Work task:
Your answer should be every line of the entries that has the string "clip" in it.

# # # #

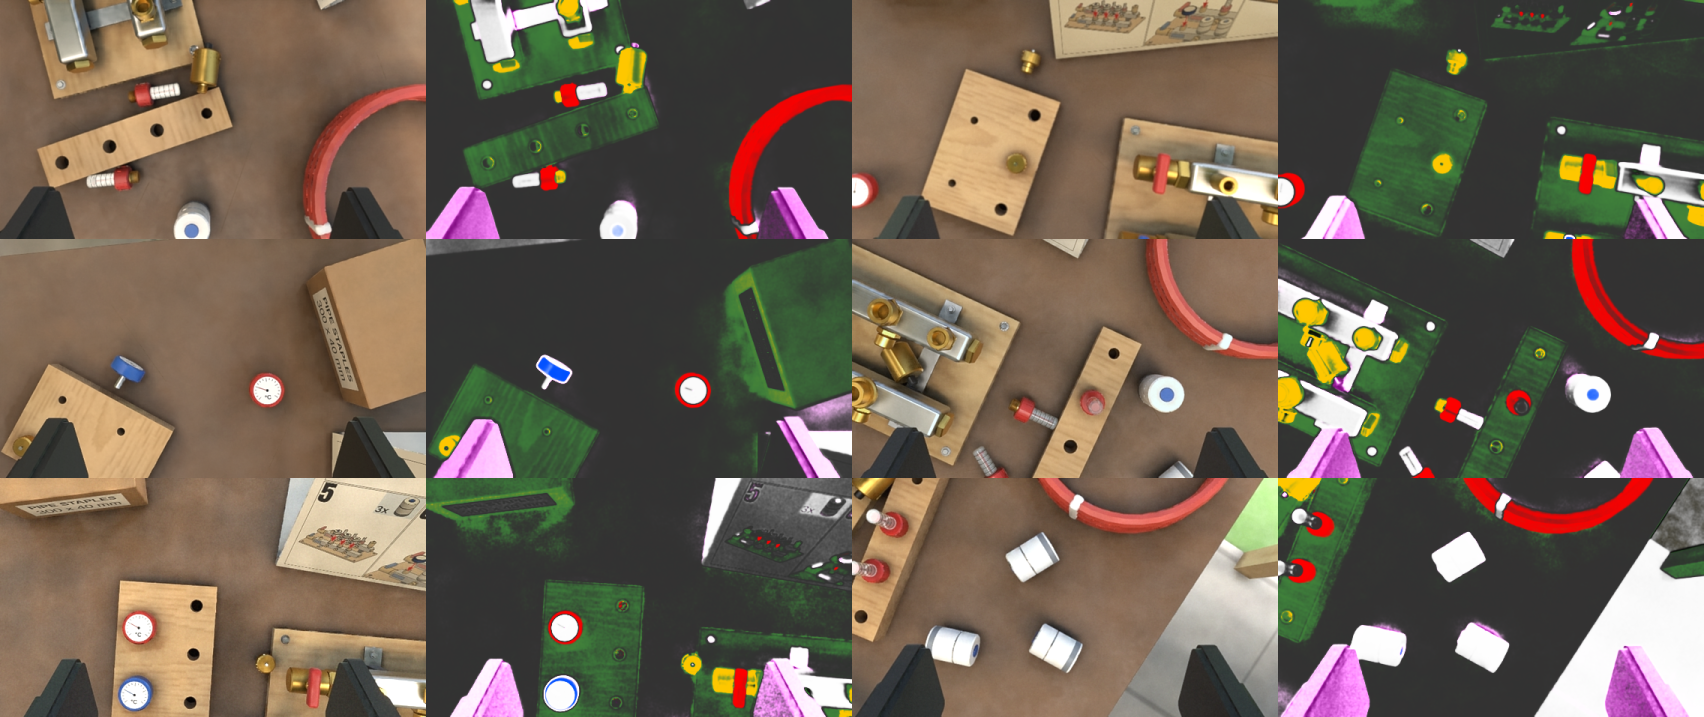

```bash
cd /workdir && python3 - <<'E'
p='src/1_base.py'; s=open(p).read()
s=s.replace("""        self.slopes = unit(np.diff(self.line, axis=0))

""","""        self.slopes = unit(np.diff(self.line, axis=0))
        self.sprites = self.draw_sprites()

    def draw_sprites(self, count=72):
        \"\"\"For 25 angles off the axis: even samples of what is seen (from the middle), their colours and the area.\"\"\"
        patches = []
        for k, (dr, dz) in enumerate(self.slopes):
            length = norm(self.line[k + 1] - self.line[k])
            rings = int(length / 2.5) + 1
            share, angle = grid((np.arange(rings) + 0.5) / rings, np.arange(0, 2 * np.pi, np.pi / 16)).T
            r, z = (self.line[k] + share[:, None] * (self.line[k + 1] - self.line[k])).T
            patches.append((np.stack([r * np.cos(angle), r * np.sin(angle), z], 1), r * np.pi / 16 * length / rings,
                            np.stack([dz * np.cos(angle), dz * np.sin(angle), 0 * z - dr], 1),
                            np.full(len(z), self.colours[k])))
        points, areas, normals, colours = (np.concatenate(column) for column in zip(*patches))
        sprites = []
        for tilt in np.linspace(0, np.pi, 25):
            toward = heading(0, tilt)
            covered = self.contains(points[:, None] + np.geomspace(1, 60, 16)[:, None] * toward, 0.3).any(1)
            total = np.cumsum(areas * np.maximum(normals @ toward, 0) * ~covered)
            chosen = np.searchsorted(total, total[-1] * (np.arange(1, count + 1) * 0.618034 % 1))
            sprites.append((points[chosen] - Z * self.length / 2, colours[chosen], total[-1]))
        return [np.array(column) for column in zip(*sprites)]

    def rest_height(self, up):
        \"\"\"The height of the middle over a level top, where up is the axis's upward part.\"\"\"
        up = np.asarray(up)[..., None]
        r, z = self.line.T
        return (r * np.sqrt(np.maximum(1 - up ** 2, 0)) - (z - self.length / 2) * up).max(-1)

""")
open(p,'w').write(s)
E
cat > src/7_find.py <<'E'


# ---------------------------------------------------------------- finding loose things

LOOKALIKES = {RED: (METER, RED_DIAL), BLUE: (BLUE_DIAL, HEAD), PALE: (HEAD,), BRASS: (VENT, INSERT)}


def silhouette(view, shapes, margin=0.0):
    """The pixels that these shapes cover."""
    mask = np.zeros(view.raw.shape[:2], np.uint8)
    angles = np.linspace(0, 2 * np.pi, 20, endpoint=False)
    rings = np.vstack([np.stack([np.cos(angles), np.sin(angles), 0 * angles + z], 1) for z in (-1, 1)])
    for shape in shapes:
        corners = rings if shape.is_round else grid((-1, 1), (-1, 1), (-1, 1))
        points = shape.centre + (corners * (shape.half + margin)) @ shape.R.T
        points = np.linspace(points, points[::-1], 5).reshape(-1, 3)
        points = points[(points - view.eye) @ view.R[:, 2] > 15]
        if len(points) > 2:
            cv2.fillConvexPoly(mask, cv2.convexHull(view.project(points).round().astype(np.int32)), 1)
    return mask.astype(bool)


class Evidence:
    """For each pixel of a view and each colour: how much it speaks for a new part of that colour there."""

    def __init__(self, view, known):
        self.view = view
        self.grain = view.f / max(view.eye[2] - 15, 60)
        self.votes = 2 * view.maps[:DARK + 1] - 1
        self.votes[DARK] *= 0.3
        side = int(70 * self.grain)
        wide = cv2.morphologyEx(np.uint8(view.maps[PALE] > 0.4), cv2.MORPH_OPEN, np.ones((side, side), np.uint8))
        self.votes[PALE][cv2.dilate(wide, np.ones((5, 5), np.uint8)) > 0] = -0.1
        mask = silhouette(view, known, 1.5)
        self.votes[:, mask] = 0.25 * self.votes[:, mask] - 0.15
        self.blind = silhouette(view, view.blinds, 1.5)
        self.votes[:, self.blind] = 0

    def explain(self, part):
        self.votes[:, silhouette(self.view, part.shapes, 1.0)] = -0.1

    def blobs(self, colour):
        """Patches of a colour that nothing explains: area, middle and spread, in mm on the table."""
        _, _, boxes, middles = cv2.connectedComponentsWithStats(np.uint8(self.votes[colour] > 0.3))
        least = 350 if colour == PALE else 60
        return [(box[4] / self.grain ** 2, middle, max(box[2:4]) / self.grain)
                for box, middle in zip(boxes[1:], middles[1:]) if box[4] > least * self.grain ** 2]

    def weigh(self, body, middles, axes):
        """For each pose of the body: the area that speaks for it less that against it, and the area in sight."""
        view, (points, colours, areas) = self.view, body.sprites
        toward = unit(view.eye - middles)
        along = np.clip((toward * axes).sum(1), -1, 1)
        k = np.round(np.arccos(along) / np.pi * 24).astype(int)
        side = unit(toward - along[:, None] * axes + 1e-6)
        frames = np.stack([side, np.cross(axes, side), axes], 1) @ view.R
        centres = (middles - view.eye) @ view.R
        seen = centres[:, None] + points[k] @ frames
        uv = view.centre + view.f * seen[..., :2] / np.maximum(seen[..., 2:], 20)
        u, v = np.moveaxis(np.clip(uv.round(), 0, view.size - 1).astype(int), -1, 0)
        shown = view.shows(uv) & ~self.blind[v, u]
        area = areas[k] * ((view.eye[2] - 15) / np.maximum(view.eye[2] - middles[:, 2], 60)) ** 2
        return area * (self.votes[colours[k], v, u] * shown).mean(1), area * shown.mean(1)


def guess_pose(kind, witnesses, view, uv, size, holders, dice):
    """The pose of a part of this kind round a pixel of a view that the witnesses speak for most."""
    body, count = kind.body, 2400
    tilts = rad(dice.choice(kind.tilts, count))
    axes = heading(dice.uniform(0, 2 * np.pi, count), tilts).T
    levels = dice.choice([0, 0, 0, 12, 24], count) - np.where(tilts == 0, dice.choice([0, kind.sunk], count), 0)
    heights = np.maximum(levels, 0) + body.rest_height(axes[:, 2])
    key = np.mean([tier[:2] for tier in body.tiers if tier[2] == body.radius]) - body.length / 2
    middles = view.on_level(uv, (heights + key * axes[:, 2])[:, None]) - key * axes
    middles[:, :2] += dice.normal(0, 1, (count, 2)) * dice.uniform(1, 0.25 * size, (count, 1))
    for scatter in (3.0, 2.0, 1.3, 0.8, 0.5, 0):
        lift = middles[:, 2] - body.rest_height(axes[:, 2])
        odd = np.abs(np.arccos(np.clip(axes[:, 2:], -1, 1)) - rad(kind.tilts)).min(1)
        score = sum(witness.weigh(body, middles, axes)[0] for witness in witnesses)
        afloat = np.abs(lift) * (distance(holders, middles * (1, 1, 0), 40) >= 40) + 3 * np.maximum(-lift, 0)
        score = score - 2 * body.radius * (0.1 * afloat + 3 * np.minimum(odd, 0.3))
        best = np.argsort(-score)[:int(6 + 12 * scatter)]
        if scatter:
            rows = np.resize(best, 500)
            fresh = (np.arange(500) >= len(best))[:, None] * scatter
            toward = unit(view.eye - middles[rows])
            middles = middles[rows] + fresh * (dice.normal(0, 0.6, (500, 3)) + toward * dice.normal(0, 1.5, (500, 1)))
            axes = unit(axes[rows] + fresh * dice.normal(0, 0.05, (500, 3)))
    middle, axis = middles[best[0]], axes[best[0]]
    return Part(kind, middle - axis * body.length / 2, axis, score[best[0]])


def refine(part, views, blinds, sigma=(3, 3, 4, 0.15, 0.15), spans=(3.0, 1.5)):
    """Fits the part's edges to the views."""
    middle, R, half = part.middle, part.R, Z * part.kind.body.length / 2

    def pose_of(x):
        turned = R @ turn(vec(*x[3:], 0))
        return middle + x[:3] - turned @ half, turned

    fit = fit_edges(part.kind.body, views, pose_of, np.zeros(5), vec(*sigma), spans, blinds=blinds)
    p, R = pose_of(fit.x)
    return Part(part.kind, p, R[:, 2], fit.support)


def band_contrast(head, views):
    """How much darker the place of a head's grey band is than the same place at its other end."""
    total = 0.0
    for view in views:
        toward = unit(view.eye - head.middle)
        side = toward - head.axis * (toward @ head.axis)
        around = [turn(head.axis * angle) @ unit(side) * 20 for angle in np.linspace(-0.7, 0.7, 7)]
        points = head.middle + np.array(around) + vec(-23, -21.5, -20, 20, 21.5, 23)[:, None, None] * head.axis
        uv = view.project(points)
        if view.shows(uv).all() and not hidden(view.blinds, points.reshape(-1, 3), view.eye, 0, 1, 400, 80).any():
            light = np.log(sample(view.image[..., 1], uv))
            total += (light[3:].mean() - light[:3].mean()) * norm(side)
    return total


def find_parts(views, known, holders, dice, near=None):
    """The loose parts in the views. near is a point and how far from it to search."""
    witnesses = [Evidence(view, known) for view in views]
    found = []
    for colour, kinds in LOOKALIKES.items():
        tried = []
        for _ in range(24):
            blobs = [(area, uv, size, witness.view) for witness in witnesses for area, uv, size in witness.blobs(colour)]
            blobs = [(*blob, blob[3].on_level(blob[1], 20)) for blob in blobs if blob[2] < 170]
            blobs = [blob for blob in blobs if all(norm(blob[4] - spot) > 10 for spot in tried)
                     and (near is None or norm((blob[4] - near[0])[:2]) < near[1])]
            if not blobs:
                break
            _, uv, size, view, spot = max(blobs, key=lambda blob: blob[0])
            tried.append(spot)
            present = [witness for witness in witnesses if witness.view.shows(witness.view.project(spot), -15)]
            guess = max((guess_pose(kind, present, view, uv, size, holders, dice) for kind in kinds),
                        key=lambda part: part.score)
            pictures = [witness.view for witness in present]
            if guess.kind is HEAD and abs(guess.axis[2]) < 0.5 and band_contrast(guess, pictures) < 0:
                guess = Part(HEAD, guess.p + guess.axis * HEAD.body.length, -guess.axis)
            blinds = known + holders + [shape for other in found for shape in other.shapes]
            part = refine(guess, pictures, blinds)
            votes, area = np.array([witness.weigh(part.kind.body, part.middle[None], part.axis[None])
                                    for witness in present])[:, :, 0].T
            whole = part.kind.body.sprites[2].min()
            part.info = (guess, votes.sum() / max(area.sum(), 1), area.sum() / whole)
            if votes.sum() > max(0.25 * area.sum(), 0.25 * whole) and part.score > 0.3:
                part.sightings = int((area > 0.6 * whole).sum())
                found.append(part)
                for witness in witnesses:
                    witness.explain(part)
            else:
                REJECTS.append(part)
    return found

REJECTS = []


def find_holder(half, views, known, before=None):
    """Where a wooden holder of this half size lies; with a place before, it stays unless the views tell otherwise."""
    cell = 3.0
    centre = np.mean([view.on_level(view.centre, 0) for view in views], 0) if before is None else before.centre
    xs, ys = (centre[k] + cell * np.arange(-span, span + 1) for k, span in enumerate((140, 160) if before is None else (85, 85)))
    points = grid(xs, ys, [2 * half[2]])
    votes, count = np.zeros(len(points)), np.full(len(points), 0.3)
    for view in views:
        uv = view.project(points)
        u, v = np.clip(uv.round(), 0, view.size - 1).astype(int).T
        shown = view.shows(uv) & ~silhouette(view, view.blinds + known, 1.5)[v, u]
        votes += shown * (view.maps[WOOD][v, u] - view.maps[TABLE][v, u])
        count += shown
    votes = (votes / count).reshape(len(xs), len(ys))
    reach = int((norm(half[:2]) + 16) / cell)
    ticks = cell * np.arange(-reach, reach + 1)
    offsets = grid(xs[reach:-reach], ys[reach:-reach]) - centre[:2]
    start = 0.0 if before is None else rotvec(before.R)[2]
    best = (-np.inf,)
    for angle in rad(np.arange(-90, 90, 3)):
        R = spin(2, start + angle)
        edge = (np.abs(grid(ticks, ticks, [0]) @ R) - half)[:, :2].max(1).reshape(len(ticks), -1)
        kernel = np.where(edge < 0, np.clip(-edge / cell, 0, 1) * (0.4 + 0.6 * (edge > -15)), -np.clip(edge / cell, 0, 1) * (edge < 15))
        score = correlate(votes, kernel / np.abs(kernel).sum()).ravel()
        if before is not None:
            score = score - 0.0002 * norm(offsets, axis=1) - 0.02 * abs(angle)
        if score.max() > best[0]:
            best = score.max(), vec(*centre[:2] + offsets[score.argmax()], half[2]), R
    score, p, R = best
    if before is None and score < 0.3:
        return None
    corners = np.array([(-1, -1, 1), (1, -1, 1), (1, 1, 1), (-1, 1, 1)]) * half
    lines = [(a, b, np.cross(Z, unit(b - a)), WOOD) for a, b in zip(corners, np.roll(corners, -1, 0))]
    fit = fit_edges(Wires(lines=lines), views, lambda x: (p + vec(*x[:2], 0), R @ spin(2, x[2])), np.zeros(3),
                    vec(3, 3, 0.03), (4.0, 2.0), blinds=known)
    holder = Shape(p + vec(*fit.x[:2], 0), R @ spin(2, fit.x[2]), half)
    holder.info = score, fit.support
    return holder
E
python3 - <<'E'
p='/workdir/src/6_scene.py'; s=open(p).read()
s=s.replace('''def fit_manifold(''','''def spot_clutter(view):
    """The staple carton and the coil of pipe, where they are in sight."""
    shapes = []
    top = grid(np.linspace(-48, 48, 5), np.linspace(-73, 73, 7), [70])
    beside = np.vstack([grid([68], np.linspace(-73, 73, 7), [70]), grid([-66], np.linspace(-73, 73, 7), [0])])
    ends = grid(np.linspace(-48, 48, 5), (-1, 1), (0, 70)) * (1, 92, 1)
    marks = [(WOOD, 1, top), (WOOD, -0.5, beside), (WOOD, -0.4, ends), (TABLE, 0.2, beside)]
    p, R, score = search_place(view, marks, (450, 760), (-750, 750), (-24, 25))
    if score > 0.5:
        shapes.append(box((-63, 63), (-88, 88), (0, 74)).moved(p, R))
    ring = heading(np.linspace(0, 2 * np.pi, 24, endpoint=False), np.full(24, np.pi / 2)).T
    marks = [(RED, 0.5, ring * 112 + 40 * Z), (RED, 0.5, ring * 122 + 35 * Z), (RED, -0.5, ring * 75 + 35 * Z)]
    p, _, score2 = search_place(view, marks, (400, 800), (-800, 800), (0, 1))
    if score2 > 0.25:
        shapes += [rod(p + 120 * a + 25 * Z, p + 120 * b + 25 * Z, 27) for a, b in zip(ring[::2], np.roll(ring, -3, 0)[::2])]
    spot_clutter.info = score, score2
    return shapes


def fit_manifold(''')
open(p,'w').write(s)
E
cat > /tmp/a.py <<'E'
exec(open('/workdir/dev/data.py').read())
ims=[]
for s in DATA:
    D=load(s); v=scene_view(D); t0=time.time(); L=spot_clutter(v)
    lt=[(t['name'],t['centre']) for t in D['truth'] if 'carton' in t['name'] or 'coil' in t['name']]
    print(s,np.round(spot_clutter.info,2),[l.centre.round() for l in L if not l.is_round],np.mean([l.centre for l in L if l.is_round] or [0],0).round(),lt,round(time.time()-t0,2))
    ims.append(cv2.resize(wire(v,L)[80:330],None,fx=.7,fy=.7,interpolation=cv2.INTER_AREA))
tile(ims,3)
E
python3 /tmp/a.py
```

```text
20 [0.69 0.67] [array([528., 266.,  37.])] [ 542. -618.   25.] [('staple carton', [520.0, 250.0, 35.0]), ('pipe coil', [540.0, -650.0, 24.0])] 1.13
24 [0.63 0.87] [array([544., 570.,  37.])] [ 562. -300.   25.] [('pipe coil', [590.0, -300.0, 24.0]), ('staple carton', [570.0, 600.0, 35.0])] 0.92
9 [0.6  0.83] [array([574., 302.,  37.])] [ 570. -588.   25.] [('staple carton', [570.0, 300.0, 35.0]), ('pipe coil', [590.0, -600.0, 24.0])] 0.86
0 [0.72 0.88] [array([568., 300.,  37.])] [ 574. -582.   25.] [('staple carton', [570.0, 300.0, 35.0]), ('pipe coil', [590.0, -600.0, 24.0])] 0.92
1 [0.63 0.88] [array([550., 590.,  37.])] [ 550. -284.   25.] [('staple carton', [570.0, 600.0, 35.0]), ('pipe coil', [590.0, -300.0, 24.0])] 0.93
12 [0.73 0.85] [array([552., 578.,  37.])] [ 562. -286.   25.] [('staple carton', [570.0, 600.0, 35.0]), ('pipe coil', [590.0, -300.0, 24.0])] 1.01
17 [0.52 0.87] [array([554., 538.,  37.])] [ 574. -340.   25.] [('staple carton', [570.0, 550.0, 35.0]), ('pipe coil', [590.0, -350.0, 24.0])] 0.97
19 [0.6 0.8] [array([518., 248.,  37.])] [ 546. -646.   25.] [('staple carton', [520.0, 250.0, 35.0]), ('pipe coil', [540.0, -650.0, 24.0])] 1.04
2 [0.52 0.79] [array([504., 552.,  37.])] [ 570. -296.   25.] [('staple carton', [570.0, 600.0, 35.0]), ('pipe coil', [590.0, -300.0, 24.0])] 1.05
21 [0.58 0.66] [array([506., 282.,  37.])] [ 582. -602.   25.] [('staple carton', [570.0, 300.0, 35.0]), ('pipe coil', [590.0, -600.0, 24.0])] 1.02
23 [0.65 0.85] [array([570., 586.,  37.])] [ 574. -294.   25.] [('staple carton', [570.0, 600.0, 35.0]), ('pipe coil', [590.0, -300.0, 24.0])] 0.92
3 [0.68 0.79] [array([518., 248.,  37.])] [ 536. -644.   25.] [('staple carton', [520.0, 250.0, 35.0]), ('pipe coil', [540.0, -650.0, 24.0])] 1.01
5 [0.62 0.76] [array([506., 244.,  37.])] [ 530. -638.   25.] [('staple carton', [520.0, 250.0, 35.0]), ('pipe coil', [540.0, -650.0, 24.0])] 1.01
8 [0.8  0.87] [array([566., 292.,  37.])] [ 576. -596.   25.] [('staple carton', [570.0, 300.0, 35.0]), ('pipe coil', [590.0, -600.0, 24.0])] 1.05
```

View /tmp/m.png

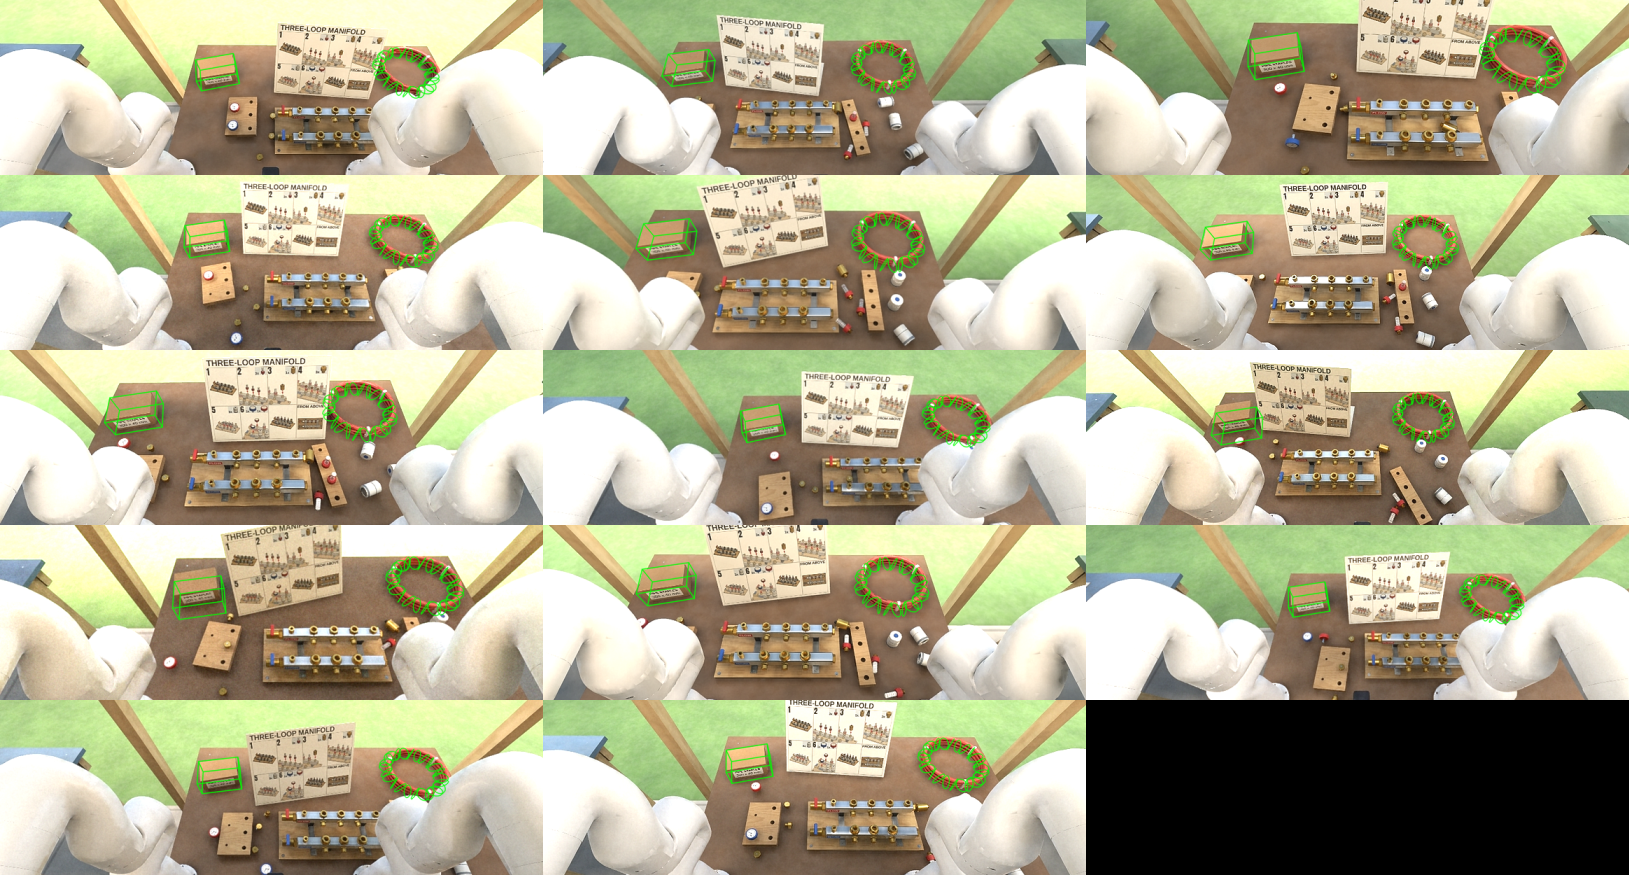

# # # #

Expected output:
        along = np.clip((toward * axes).sum(1), -1, 1)
        u, v = np.moveaxis(np.clip(uv.round(), 0, view.size - 1).astype(int), -1, 0)
        odd = np.abs(np.arccos(np.clip(axes[:, 2:], -1, 1)) - rad(kind.tilts)).min(1)
        u, v = np.clip(uv.round(), 0, view.size - 1).astype(int).T
        kernel = np.where(edge < 0, np.clip(-edge / cell, 0, 1) * (0.4 + 0.6 * (edge > -15)), -np.clip(edge / cell, 0, 1) * (edge < 15))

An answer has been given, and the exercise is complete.